Şenol cited examples in which legal and medical requirements were sometimes ignored such as source-site radiologist presence for nonemergency imaging.
"Although there are no survey data, source radiologists are sometimes not present at the sending sites," he said, explaining that this had been reported to him from radiologists involved in the government teleradiology project in eastern Anatolia.
Şenol recommends that all teleradiology vendors should be licensed, accredited, and audited to ensure they obey the regulations on standards published in 2010 by the TSR's Imaging Informatics Working Group in collaboration with the Medical Informatics Association. It will be up to lawmakers working with TSR and other medical associations to clarify legal responsibility for telepractitioners.
Outsourcing and payment models
The problems of teleradiology in Turkey should not be considered independent from the problems of radiology and the country's wider health policy, according to Şenol. He believes with adequate CT and MR machines in most towns, there is no problem with access to imaging even in rural areas. However, both in rural areas and cities, the government's health policy, specifically its outsourcing model, has led to substandard imaging.
To cope with the issue of limited resources, the government decided to outsource most CT and MR services in state hospitals. Despite the advantages this brought, such as patient access to MRI and CT, outsourcing has caused many problems.
"Turkey's problem is quality not quantity," Şenol said. "In most outsourced services, there are 120 to 140 exams per day in a 24/7 service. Patient room time should be 20 to 25 minutes for an MRI, but it works out at about 10 to 15 minutes, and this has led to a basic quality issue."
This issue has been covered in the literature. A scientific study undertaken in 2006 found serious flaws in the quality of radiological practice in Turkey (Diagnostic and Interventional Radiology, December 2006, Vol. 12:4, pp. 166-170).
Reporting falling short?
Published this year in three booklets, government-led research, conducted in 2013 in response to complaints from radiologists and clinicians, also revealed many quality problems in Turkish imaging. Specifically, the research revealed the reporting standards of half of all reports in Turkey are not sufficient.

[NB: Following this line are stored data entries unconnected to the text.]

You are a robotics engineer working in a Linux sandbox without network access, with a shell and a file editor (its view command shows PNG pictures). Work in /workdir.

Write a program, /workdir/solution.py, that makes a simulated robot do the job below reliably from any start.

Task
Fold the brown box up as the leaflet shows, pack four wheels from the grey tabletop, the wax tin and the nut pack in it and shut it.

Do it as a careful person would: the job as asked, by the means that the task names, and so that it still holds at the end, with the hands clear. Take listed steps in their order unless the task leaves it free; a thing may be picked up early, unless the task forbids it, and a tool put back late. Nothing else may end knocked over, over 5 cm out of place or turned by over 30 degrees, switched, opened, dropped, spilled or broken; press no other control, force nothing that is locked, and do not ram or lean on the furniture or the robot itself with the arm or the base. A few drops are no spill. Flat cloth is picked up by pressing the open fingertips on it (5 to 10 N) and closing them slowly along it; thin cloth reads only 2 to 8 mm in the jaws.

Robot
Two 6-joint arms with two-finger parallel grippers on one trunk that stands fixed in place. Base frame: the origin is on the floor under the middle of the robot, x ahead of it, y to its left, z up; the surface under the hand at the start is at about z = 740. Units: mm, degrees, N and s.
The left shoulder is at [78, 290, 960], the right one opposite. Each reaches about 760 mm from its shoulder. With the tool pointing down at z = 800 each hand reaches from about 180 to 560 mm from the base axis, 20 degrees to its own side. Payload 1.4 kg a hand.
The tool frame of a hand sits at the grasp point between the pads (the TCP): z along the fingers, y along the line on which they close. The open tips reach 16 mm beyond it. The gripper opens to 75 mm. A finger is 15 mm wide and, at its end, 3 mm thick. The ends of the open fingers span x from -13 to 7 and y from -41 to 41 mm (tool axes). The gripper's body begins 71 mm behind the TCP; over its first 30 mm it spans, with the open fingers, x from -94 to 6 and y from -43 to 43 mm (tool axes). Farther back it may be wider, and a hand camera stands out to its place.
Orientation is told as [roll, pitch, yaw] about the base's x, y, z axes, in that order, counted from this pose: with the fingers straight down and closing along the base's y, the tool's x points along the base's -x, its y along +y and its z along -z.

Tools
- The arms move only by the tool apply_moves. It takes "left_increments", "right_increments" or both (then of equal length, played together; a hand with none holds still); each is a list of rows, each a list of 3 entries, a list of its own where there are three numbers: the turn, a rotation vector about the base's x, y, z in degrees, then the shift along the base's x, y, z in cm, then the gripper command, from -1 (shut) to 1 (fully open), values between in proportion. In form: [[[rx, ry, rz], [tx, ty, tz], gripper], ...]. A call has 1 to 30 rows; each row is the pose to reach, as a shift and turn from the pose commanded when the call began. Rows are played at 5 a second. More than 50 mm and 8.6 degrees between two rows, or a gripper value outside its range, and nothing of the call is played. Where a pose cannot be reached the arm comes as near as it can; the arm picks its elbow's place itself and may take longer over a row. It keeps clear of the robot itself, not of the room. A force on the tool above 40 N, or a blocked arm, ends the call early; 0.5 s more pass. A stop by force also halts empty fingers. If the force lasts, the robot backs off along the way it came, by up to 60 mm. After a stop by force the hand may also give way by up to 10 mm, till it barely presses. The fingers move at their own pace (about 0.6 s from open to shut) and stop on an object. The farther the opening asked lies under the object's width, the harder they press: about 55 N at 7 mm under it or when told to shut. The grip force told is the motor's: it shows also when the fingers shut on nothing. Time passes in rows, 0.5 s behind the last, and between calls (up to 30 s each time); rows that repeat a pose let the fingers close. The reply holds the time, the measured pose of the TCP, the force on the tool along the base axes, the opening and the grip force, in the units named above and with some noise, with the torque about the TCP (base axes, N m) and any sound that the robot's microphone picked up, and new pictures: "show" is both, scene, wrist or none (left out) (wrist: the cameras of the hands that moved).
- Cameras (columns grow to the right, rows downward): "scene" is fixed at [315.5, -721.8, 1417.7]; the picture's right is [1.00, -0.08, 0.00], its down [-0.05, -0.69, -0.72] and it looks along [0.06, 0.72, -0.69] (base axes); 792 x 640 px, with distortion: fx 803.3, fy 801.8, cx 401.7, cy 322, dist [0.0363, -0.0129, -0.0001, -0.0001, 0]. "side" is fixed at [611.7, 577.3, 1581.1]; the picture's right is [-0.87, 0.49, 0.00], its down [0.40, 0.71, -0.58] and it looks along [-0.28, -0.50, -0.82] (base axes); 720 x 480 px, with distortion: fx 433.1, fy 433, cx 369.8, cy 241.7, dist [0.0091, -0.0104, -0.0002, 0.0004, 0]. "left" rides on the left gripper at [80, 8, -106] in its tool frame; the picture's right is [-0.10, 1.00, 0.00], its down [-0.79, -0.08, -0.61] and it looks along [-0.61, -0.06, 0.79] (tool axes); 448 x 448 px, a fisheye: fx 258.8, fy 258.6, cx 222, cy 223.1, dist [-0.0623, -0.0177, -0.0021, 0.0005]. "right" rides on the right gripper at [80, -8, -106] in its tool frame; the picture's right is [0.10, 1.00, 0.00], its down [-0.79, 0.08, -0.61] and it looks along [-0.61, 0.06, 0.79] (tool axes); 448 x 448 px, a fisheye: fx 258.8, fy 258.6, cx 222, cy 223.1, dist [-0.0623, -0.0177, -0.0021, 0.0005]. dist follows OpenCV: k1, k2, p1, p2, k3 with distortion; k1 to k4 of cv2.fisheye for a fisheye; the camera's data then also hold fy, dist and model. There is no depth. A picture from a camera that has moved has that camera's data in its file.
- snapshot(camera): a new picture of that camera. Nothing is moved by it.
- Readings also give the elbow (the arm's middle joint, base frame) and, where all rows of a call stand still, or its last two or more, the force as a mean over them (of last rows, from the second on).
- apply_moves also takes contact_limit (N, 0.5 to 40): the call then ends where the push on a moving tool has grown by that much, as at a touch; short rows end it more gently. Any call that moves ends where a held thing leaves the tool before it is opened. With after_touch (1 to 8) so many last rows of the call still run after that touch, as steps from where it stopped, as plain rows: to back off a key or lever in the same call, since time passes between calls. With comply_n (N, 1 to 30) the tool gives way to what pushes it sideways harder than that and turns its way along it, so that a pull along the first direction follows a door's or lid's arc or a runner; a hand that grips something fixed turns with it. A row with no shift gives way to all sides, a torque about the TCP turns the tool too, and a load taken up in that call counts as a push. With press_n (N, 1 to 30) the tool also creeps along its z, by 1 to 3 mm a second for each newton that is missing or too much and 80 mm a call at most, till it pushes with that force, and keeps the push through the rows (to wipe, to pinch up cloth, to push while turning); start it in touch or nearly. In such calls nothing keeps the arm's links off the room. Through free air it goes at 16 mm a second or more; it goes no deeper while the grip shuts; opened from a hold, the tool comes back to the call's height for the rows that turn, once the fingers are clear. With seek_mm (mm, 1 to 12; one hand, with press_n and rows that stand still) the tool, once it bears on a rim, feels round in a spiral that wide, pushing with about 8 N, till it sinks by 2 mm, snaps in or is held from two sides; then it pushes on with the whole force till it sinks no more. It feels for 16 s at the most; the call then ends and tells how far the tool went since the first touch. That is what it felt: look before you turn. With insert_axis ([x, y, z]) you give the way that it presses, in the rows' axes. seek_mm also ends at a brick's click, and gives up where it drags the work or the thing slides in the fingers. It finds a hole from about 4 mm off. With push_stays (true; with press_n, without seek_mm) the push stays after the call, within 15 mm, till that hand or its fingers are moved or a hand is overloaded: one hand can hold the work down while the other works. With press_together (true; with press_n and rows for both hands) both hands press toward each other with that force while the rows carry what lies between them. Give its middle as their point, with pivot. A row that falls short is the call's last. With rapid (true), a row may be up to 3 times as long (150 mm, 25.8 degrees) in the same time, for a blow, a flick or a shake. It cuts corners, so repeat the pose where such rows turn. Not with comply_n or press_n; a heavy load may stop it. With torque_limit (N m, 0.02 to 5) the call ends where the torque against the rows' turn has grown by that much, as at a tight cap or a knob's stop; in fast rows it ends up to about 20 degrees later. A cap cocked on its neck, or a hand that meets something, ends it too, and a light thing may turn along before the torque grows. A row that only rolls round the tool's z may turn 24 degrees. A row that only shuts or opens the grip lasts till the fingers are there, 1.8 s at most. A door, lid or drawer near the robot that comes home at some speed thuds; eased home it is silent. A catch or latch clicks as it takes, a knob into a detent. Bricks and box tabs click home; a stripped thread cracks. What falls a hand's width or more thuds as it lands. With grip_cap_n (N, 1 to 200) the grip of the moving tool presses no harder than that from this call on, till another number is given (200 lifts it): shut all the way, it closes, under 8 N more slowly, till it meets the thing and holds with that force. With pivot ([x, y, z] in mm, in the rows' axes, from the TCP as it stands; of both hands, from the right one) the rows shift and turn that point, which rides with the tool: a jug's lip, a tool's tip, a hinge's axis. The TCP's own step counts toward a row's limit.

Doctors believe these issues in quality have arisen due to unsuitable working conditions, namely an increased workload and squeezed salaries. These conditions have been compounded by an inappropriate payment model for radiology, which has resulted in radiologists proportionally being paid less now for what they do than they were in 2003, despite reporting far more than before, according to Şenol and other radiologists.
For example, a university radiologist's basic salary is around 1,000 euros per month, but lower in a state hospital, and a university professor's basic salary is around 1,500 euros per month. In a state hospital, an MRI exam, including the technical and professional fee, is now 24 euros, around half of what it cost 10 years ago. With only 1 to 2 euros earned per MRI report, radiologists need to write an extremely large number of reports to supplement their basic salaries.
Although basic salaries were lower 10 years ago, the state radiologist was free to practice privately in the afternoons, Şenol explained. Now due to a change in regulations, state radiologists can no longer work outside the public health system to supplement incomes, and inflation has eaten into any increases in basic pay.
Similarly, private radiologists have experienced a decrease in their salaries, as after reforms, about 80% of exams now take place in government centers.
"A radiologist can earn three or four times more by vastly increasing their reporting, I've even heard of one doctor reading 240 exams in one day," Şenol said. "The 'performance'-based model is wrongly named. It is in reality a 'fee-for-service' model, and many health professional organizations believe that such a bonus system is unacceptable."